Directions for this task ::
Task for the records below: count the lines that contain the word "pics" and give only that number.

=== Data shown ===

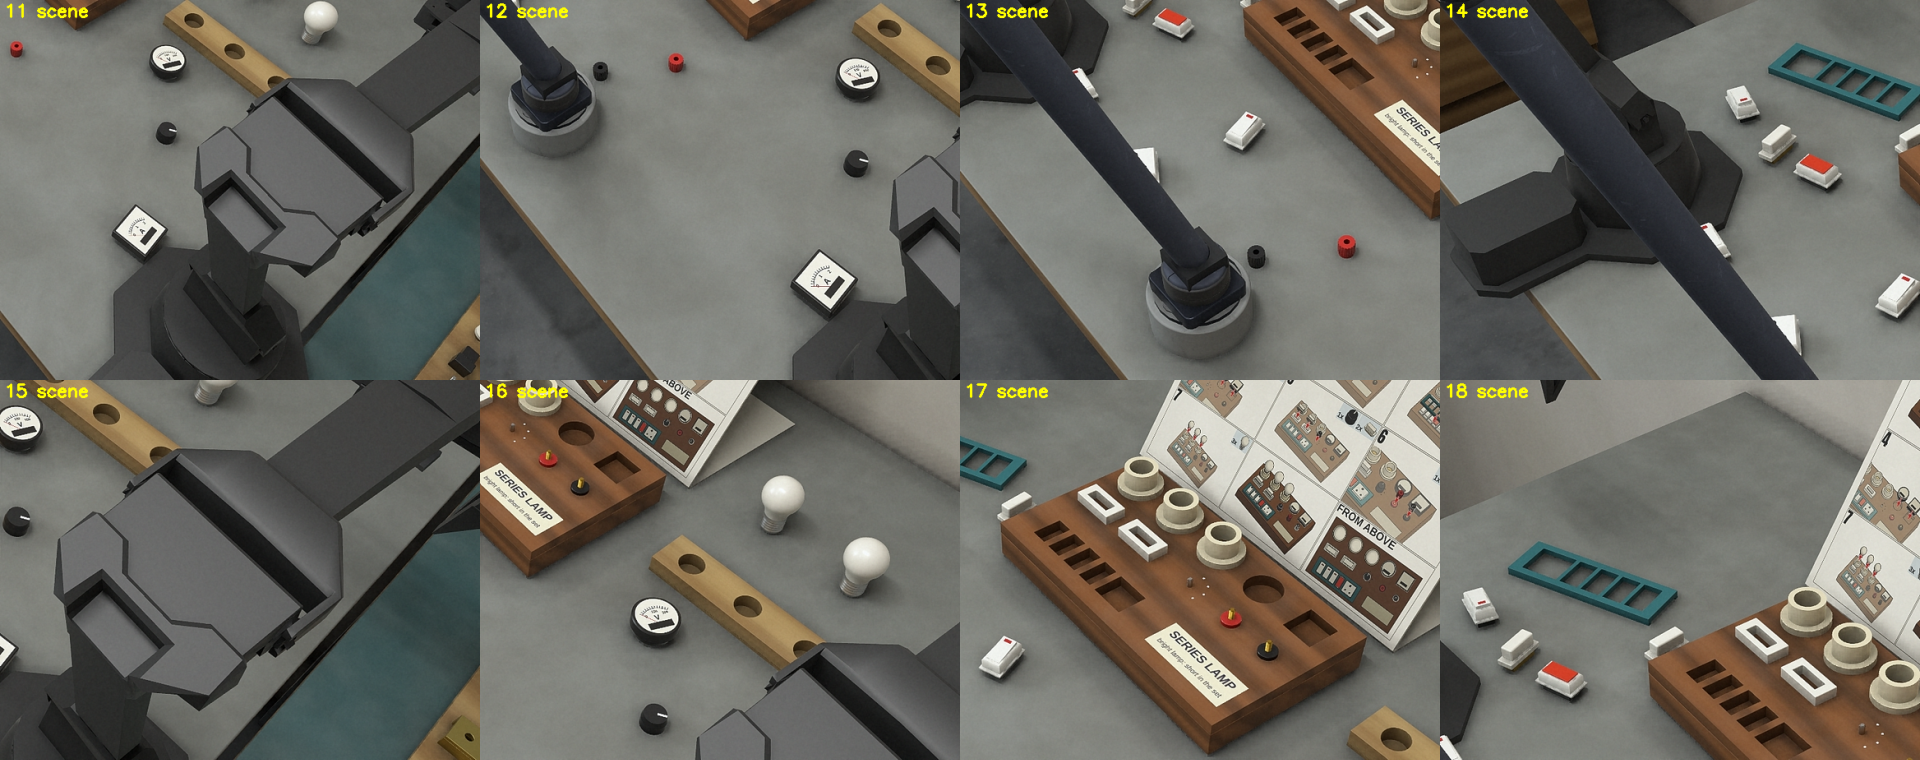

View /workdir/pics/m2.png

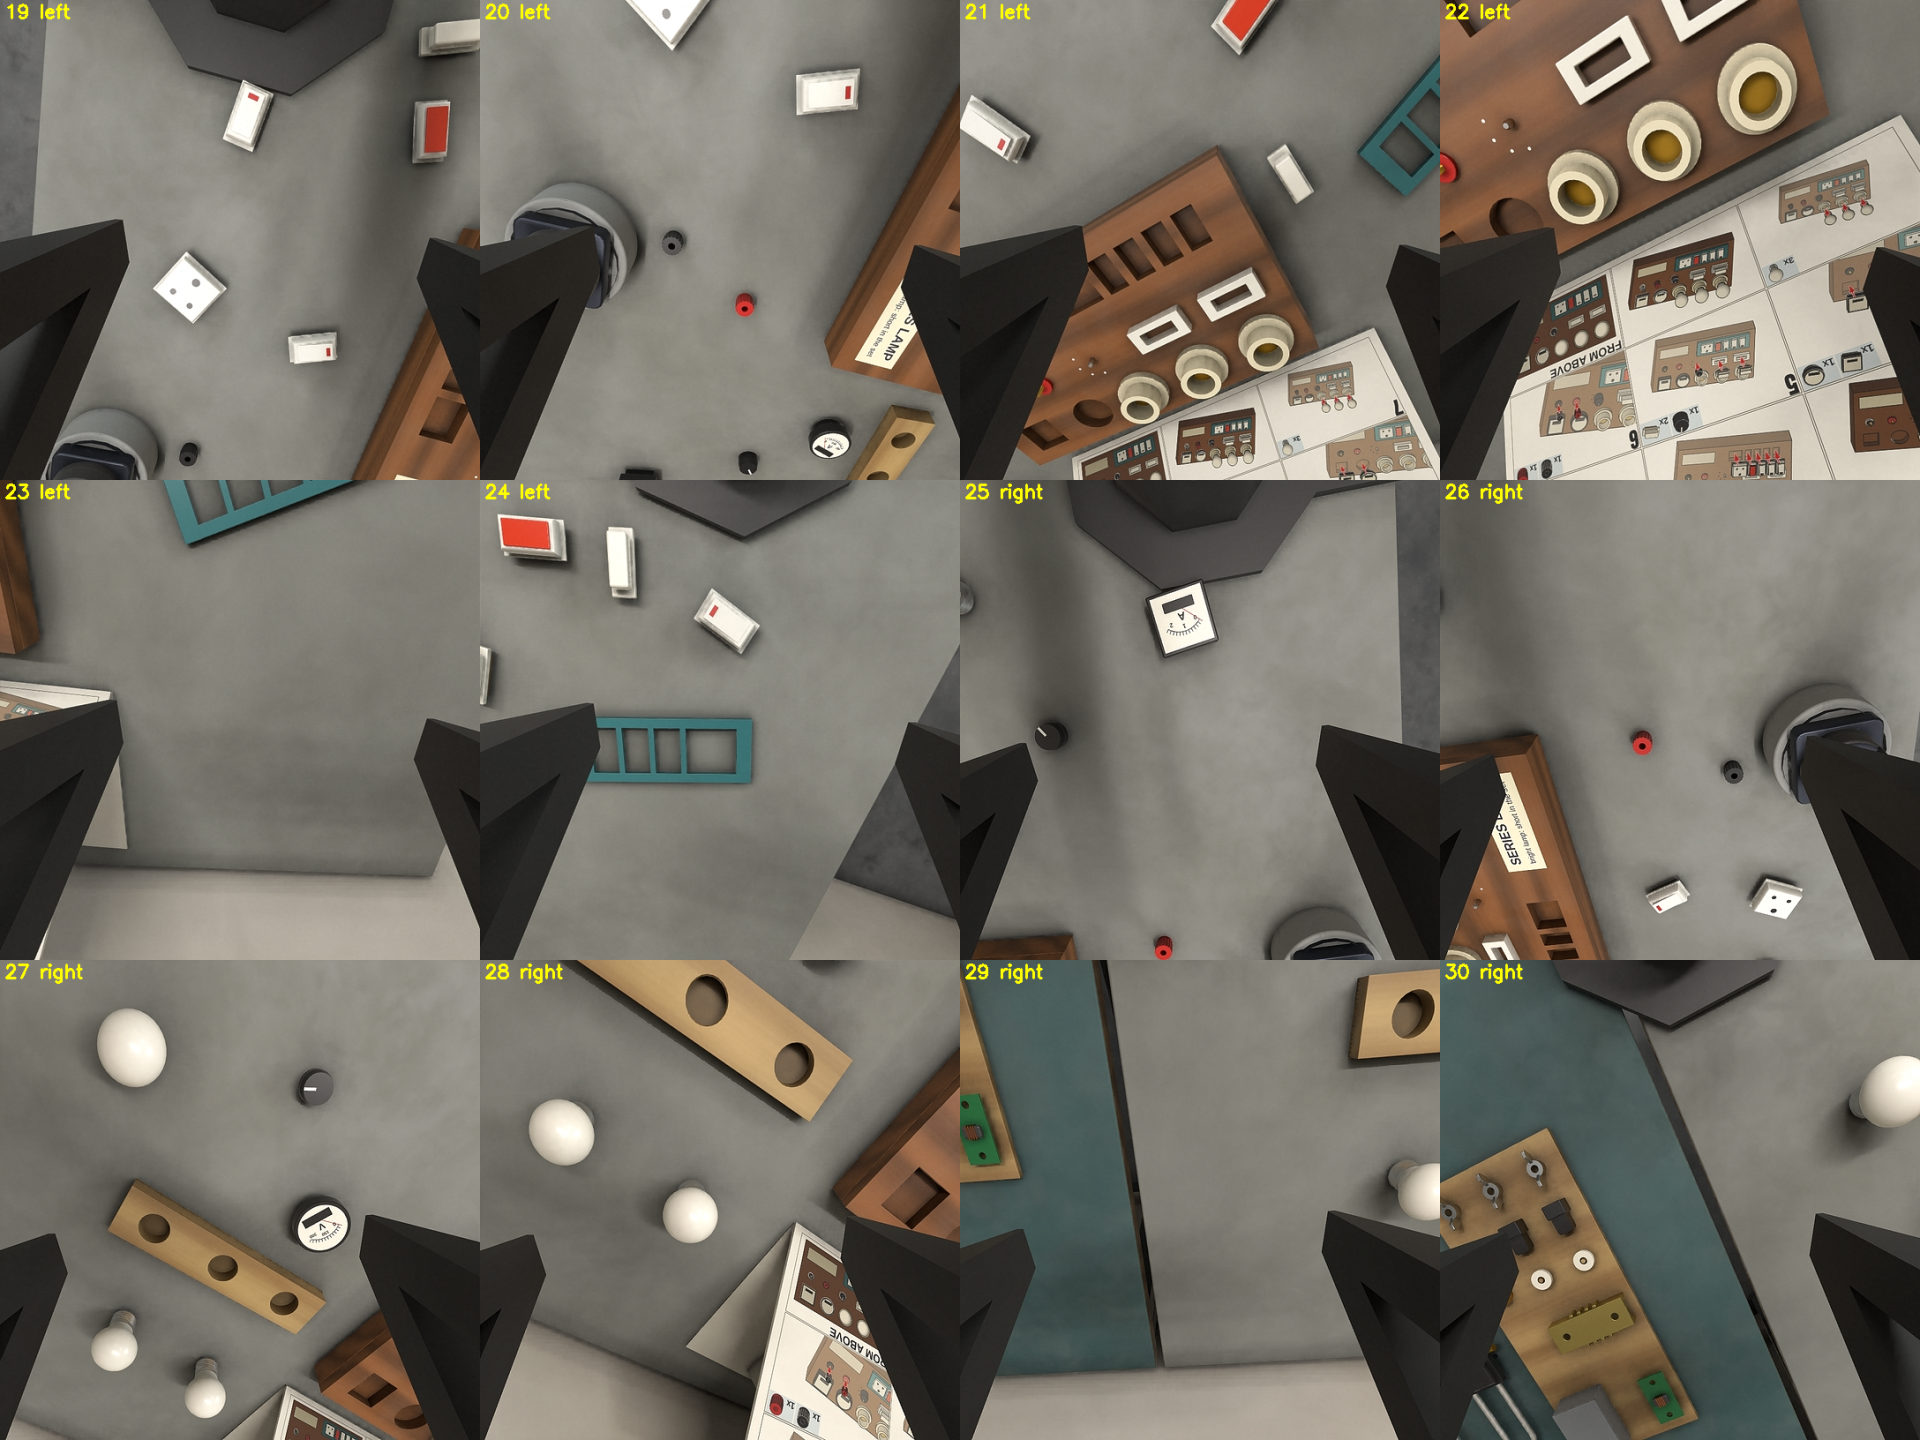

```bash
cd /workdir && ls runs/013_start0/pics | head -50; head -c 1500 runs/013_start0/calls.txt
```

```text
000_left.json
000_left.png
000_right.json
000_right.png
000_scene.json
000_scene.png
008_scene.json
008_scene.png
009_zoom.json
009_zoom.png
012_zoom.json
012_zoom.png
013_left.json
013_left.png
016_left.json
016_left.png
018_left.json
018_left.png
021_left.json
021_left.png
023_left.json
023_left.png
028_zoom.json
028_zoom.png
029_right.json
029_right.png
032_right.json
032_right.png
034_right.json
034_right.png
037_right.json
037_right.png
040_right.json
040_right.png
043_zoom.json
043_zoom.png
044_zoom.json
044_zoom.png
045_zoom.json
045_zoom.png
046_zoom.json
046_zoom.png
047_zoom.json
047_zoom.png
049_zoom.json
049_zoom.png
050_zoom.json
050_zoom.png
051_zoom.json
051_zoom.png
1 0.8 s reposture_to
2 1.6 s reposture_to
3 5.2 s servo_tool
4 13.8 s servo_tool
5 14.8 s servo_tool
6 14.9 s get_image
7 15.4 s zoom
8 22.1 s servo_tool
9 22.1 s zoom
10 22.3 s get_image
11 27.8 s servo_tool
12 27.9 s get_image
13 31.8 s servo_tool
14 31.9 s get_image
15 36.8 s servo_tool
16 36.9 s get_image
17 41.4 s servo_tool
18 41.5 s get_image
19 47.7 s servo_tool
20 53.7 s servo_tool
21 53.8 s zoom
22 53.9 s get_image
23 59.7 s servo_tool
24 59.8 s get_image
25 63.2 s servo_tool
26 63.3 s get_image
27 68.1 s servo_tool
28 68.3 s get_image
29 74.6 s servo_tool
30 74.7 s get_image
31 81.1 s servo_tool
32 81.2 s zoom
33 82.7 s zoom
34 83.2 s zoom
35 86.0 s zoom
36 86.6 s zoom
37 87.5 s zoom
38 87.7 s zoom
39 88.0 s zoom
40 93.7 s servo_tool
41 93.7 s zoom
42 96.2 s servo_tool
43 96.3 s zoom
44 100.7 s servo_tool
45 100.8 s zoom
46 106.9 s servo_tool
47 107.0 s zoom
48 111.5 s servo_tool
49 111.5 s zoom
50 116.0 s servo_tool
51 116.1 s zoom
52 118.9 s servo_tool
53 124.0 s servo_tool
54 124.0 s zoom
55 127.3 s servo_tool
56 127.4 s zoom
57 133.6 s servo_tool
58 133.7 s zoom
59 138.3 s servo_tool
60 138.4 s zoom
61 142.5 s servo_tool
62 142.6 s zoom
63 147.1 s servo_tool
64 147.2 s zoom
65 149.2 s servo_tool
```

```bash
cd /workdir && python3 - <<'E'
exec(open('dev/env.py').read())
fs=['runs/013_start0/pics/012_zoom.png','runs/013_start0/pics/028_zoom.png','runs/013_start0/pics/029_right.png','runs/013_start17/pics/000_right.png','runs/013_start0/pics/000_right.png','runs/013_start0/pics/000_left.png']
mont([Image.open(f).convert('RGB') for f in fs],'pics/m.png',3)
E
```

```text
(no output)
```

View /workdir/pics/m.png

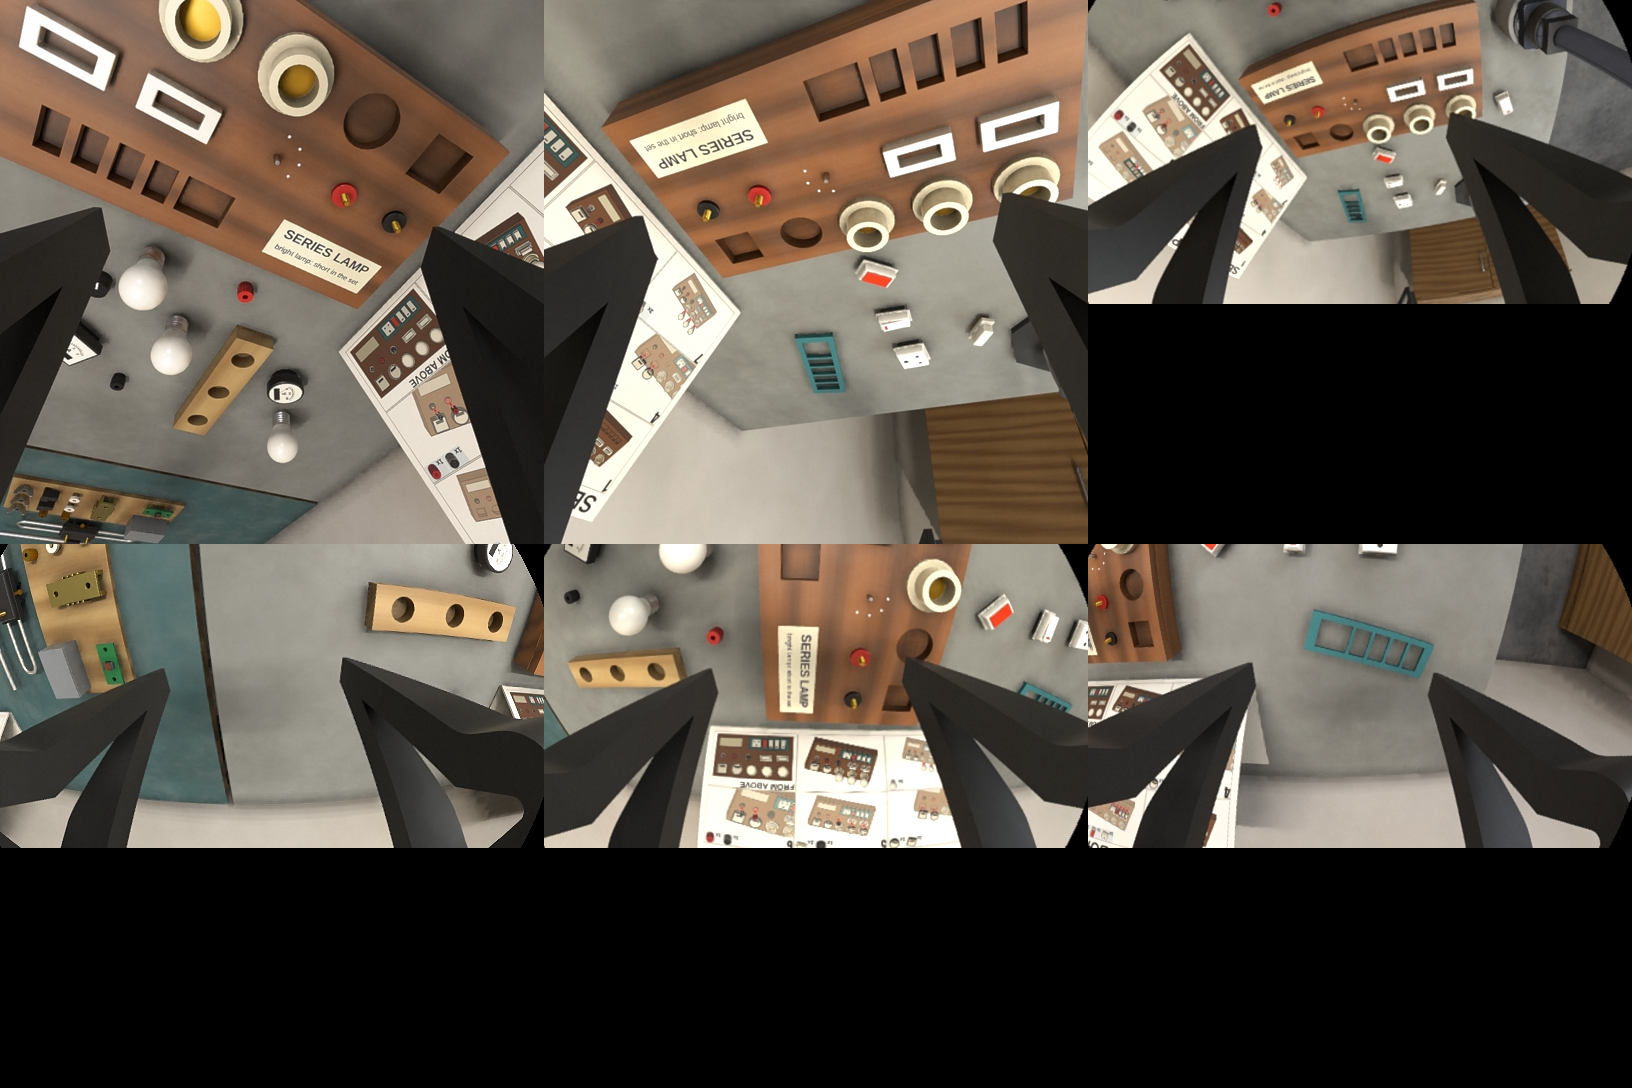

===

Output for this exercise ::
5